George Grosz (1893-1959) is best remembered for his violent satirical drawings of the decadent Berlin of the 1920s, which depict a corrupt world of leering businessmen pawing at prostitutes. These drawings were collected and reproduced in publications such as Ecce Homo (1923). Ecce Homo was seized by the Public Prosecutor, and in February 1924 Grosz was tried for obscenity and fined 6,000 marks. It was perhaps this that prompted an extended trip to France, for the whole of April and May of 1924, resulting in his first French exhibition in that November, and a further extended spell in France from June to October in 1925. Grosz had studied in Paris in 1912 at the Atelier Colarossi, at which time he met likeminded artists such as Moise Kisling and Jules Pascin, and made friends with Bohemian figures such as the writer Pierre Mac Orlan. It was to Mac Orlan that Grosz turned for guidance to the new post-war Paris. As Hans Hess writes in his excellent biography George Grosz, "In April 1924 Grosz travelled to Paris for the first time since the war.

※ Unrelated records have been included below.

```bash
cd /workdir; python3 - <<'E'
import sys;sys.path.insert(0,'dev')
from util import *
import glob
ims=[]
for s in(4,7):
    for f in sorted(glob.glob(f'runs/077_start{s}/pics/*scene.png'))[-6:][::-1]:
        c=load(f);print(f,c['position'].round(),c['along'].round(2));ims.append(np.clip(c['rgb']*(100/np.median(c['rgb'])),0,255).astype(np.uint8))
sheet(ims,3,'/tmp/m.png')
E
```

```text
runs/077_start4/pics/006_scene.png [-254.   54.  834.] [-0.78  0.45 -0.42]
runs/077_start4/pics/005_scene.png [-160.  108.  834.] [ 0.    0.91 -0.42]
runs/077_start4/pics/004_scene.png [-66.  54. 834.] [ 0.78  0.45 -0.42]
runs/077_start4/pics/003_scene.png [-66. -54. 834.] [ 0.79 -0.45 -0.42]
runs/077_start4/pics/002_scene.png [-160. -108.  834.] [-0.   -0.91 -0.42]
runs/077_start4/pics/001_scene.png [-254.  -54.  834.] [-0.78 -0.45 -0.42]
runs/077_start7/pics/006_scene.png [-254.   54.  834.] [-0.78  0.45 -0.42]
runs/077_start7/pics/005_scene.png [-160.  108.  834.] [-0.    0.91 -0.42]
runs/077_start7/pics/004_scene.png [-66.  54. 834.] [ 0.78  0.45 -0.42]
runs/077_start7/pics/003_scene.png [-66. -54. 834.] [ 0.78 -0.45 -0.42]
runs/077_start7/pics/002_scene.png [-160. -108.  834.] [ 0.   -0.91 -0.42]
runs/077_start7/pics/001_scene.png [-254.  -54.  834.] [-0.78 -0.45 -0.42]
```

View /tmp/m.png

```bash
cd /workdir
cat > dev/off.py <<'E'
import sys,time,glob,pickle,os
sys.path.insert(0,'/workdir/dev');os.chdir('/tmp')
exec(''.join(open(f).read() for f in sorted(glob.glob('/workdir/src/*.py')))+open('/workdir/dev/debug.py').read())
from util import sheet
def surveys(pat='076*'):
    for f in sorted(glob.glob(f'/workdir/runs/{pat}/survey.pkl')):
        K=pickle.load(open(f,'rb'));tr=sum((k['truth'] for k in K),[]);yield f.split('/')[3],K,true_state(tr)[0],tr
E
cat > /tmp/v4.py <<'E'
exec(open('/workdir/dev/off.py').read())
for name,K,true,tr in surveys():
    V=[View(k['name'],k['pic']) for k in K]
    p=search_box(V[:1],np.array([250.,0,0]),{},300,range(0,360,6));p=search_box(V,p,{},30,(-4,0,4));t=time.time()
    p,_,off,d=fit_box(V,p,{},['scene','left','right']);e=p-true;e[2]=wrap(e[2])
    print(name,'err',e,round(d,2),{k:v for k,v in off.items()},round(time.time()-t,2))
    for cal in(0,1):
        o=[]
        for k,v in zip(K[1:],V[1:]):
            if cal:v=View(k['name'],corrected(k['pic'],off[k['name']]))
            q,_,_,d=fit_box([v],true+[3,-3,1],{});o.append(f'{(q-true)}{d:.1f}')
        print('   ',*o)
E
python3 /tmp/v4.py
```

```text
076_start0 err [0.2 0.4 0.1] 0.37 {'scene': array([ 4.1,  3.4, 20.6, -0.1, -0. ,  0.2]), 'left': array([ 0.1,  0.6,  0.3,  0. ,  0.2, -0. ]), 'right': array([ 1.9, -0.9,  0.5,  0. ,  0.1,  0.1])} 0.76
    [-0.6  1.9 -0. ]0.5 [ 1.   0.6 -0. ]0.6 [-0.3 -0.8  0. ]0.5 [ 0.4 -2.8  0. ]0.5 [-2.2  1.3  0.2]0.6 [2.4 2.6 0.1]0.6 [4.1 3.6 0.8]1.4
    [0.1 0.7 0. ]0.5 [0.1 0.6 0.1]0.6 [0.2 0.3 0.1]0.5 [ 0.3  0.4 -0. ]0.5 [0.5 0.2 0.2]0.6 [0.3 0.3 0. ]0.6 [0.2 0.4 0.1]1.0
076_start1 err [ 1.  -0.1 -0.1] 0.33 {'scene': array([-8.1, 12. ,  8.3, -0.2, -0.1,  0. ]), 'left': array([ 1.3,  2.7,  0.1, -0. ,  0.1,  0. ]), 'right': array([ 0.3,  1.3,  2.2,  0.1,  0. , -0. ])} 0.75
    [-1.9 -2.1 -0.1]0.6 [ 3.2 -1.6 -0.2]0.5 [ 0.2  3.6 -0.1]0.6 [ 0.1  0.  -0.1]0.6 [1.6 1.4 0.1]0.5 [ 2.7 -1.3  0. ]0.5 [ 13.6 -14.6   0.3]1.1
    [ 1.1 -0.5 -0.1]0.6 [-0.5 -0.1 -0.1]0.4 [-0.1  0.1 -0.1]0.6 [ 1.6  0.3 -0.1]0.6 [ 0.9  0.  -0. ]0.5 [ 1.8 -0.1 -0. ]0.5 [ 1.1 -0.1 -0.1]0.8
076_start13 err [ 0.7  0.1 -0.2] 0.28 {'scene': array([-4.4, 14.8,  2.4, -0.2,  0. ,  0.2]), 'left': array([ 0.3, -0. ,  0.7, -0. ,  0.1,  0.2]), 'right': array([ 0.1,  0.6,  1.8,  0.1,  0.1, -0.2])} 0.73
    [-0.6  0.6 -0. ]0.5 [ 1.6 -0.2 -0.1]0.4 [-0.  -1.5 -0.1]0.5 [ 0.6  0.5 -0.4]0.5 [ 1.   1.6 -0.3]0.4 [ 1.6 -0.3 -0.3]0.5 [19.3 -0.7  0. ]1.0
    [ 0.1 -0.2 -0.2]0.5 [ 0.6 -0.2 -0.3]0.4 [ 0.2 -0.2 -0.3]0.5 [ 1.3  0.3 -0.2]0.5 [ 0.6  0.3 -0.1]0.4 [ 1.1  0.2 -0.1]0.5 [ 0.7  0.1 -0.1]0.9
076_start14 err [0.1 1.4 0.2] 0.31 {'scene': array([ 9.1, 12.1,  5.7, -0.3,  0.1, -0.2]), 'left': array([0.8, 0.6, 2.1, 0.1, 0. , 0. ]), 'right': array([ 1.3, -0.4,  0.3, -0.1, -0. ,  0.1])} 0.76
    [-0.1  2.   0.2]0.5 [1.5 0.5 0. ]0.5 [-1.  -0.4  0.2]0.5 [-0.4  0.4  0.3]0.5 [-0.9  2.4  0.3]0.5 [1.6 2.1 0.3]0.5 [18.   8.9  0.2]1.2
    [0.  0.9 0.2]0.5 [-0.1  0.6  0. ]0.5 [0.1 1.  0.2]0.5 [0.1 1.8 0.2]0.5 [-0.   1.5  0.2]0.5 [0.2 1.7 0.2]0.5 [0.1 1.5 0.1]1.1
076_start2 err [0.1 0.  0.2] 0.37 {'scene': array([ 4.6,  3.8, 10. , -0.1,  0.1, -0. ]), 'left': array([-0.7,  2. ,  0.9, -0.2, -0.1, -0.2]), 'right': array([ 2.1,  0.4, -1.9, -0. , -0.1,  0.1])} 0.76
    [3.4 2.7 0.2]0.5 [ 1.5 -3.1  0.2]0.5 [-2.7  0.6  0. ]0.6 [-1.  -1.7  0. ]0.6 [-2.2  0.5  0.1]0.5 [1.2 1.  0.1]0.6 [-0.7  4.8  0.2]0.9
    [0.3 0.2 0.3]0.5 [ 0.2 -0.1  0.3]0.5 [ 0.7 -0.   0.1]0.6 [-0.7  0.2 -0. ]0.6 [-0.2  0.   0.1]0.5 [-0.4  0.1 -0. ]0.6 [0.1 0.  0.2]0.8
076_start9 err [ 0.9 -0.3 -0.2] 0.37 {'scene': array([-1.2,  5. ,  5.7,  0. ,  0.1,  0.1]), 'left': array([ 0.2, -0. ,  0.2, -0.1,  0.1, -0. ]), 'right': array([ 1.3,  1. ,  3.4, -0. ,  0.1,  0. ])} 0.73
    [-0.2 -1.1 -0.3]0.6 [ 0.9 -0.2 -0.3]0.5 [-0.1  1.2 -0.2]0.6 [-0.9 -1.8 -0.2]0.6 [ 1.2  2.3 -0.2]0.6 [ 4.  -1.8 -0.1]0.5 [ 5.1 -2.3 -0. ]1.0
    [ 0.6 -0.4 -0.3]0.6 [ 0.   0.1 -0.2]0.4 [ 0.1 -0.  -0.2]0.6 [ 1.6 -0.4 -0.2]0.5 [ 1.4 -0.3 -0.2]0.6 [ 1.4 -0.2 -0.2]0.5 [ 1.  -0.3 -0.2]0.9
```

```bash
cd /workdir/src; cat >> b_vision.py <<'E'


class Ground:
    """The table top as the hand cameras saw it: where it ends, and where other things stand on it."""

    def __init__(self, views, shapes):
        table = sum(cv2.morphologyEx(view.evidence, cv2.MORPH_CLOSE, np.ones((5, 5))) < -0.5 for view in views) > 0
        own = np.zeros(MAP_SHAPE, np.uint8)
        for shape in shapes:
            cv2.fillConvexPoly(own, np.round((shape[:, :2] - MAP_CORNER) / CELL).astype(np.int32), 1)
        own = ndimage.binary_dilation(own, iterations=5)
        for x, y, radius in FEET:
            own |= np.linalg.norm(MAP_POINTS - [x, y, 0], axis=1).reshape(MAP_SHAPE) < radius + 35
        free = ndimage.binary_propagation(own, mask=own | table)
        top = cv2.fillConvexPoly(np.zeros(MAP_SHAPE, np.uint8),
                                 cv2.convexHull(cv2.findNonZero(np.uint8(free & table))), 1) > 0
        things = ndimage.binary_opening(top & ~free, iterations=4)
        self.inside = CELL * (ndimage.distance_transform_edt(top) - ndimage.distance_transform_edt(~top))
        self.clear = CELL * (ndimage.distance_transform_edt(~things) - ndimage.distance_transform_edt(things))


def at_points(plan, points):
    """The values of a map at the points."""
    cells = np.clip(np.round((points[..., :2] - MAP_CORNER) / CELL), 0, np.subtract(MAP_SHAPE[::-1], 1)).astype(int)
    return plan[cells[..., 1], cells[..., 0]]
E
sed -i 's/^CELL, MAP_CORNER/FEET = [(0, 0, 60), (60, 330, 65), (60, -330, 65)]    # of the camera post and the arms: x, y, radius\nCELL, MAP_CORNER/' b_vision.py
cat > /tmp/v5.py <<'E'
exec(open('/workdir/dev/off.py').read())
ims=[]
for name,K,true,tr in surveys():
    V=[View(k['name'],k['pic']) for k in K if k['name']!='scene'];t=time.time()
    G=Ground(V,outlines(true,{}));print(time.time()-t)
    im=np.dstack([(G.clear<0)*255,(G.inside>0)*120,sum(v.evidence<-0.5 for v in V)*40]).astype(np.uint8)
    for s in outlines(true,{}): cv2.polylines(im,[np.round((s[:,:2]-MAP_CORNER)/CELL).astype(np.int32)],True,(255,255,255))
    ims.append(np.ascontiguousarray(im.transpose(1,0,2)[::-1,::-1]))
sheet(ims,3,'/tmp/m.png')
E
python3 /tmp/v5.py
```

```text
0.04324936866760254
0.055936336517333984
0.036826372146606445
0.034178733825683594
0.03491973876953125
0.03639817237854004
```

With his old friend, Pierre Mac Orlan, he visited Pascin, and with Francis Carco and Man Ray, explored 'Montmartre at night', making the typical remark all visitors make that they 'went to those hidden places which no foreigner ever gets to know'." The kind of hidden places Mac Orlan and Carco favoured is made clear in the subjects of Grosz's Paris drawings: the brothel Le petit moulin, another famous maison close in the rue Blondel, or the seedy Bar du Dingo, full of pimps and their girls.
Lithograph, 1926
Lithograph, 1926
It was probably the following year that George Grosz made the eight original lithographs in this post, for a novella by Pierre Mac Orlan entitled Port d'eaux-mortes (eaux-mortes means a neap tide rather than the literal "dead waters", though no doubt Mac Orlan liked the metaphorical heft of the phrase). The book was published in 1926 by Au Sans Pareil, in a total edition of 1260 copies, plus 120 suites of the lithographs on Chine, 40 on Hollande, and 20 on vieux Japon. The title page reads: Pierre Mac Orlan, Port d'eaux-mortes, récit orné de huit lithographies originales de Georges Grosz. The lithographs were printed by Duchatel, Paris. The bulk of the edition (including my copy) was printed on vélin Lafuma de Voiron.
Lithograph, 1926
Lithograph, 1926
Lithograph, 1926
Lithograph, 1926
Lithograph, 1926
A copy of Port d'eaux-mortes from Harvard College Library was included in the exhibition The Artist and the Book, 1860-1960 at the Museum of Fine Arts, Boston in 1961; see the catalogue of the same title by Eleanor M. Garvey, cat. no. 129, p. 91).
Lithograph, 1926
Marcel Vertès
Drypoint for Francis Carco, L'amour vénal, 1926
Marcel Vertès
Drypoint for Francis Carco, L'amour vénal, 1926
Marcel Vertès
Lithograph for Pierre Mac Orlan, Les jeux du demi-jour, 1926
Marcel Vertès
Lithograph for Pierre Mac Orlan, Les jeux du demi-jour, 1926
Marcel Vertès
Lithograph for Raymond Hesse, L'age d'or, 1926
Marcel Vertès
Lithograph for Raymond Hesse, L'age d'or, 1926
Marcel Vertès
Lithograph for Georges-Armand Masson, Tableau de la mode, 1926
Marcel Vertès
Lithograph for Georges-Armand Masson, Tableau de la mode, 1926
Etching for Tristan Bernard, Amants et voleurs, 1927
André Dignimont
Etching for Tristan Bernard, Amants et voleurs, 1927
André Dignimont
Etching for André Beucler, Un nouvel amour, 1927
André Dignimont
Etching for Francis Carco, Bob et Bobette s'amusent, 1930
André Dignimont
Etching for Francis Carco, Bob et Bobette s'amusent, 1930
Pierre Falké
Etching for Francis Carco, Les vrais de vrai, 1928
Pierre Falké
Etching for Francis Carco, Les vrais de vrai, 1928
Chas Laborde
Etching for Jean Giraudoux, Juliette au pays des hommes, 1926
3 comments:
I may have missed it, but I don't find Grosz's jaundiced eye in Dignimont, et al. Their works seem designed to amuse, to skate over the surface of things by being more decorative. To see them together is jarring but makes one think.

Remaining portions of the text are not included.